94 ¶ 230 Under the first factor of the Dill test, the court must determine
whether the corporate entity is the alter ego of the person or entity
at issue. Dill, ¶ 28. An alter ego relationship exists when a legal
entity, such as a corporation or an LLC, is merely an
instrumentality for the transaction of the shareholders’ or members’
affairs and “there is such unity of interest in ownership that the
separate personalities of the corporation [or LLC] and the owners no
longer exist.” In re Phillips, 139 P.3d 639, 644 (Colo. 2006)(citation
omitted). In making this determination, courts consider factors
such as whether (1) the entity is operated as a distinct business
entity; (2) funds and assets are commingled; (3) adequate business
records are maintained; (4) the nature and form of the entity’s
ownership and control facilitate misuse by an insider; (5) the entity
is used as a “mere shell”; (6) the entity is thinly capitalized; (7) legal
formalities are disregarded; and (8) the entity’s funds or assets are
used for nonbusiness purposes. Dill, ¶ 29. Courts consider the
specific facts of the case but need not find every factor is satisfied to
decide an entity is an alter ego. Id. Depending on the entity in
question, some of the factors will not readily apply. Sedgwick
Props., ¶ 36.
95 2. Analysis
¶ 231 We conclude the record supports the trial court’s conclusion
that the trust operated as Barney’s alter ego.
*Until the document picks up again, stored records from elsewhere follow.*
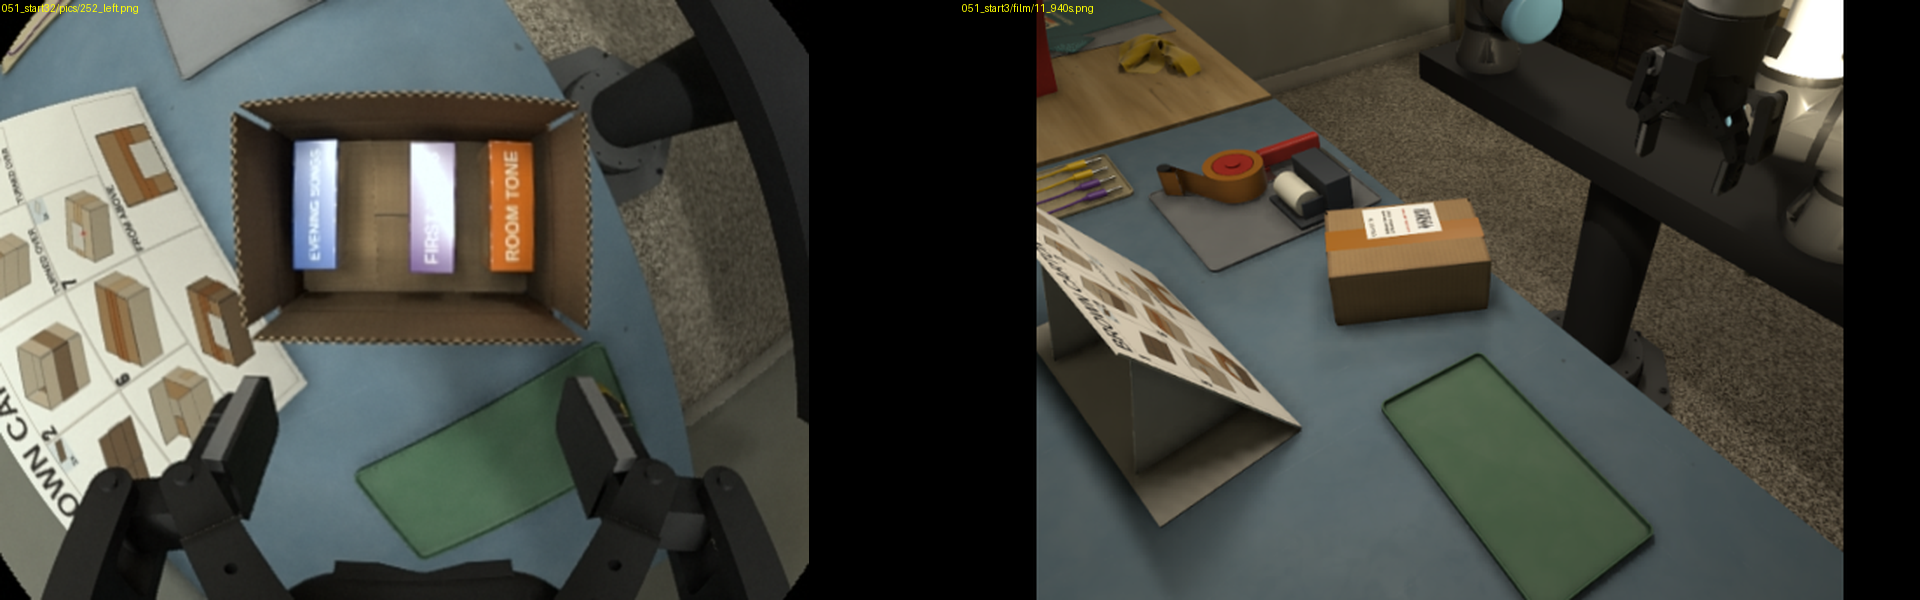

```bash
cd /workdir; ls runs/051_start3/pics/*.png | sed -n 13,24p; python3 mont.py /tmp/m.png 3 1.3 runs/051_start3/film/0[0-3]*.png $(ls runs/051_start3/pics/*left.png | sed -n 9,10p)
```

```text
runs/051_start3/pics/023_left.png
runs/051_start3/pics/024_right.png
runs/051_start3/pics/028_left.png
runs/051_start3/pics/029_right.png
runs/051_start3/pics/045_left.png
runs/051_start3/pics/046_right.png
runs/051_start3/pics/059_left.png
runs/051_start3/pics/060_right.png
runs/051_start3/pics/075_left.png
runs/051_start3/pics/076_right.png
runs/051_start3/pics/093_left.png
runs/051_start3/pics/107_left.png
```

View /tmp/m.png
¶ 232 First, the way the trust operated, and the nature and form of
its ownership, drastically increased the risk of its misuse. Barney
was the sole shareholder, trustee, and beneficiary of the trust. He
had control over the trust’s operations, and he benefited from its
business decisions.
¶ 233 Second, Barney used his control over the trust to exert control
over the Center for Excellence in Higher Education. The trust made
two loans, one of $200,000,000 and one of $231,000,000, to
finance the Center’s creation and its merger with other for-profit
colleges Barney owned, and he was the Center’s sole member and
chairman. As the trust’s sole shareholder, he was the Center’s
largest creditor, and he used the trust to fund and to control the
Center’s operations. In these ways, Barney’s position and control
blurred the lines between him and the trust. See Lakota Girl Scout
Council, Inc. v. Havey Fund-Raising Mgmt., Inc., 519 F.2d 634, 638
(8th Cir. 1975)(piercing the corporate veil was proper when, among
other things, evidence showed an individual was the corporation’s
96 sole shareholder; the individual was the corporation’s sole
incorporator; and only the individual gave loans to and borrowed
money from the corporation).
¶ 234 After the 2013 merger, the Center for Excellence in Higher
Education filed a change of ownership application with the
Department to maintain CollegeAmerica’s eligibility to participate in
Title IV funding. But the Department denied the Center’s
application because it determined that it was not operated as a
nonprofit. The Department reached this conclusion in part because
“the [t]rust retained the benefit of a continued stream of Title IV
revenues and Mr. Barney obtained significant control of [the
successor company], and, by extension, retained control of the
[various colleges].” The Department decided “the payments made
under the [loans], which are contingent on [the Center] ‘making
money,’ are essentially profit distributions to the trust —
substantially the same as it received when it was the sole
shareholder of the [various colleges].”
¶ 235 The Department’s denial of the successor company’s
application focused largely on the Department’s concern that
Barney’s control and his use of the trust would allow him to control
97 and extract profits from the Center. While we are not bound by the
decisions of federal agencies, we think the Department’s reasoning
is persuasive, and it supports our conclusion the Center was
Barney’s alter ego.
¶ 236 The trial court’s and remand court’s judgments are affirmed.
CHIEF JUDGE ROMÁN and JUDGE TOW concur.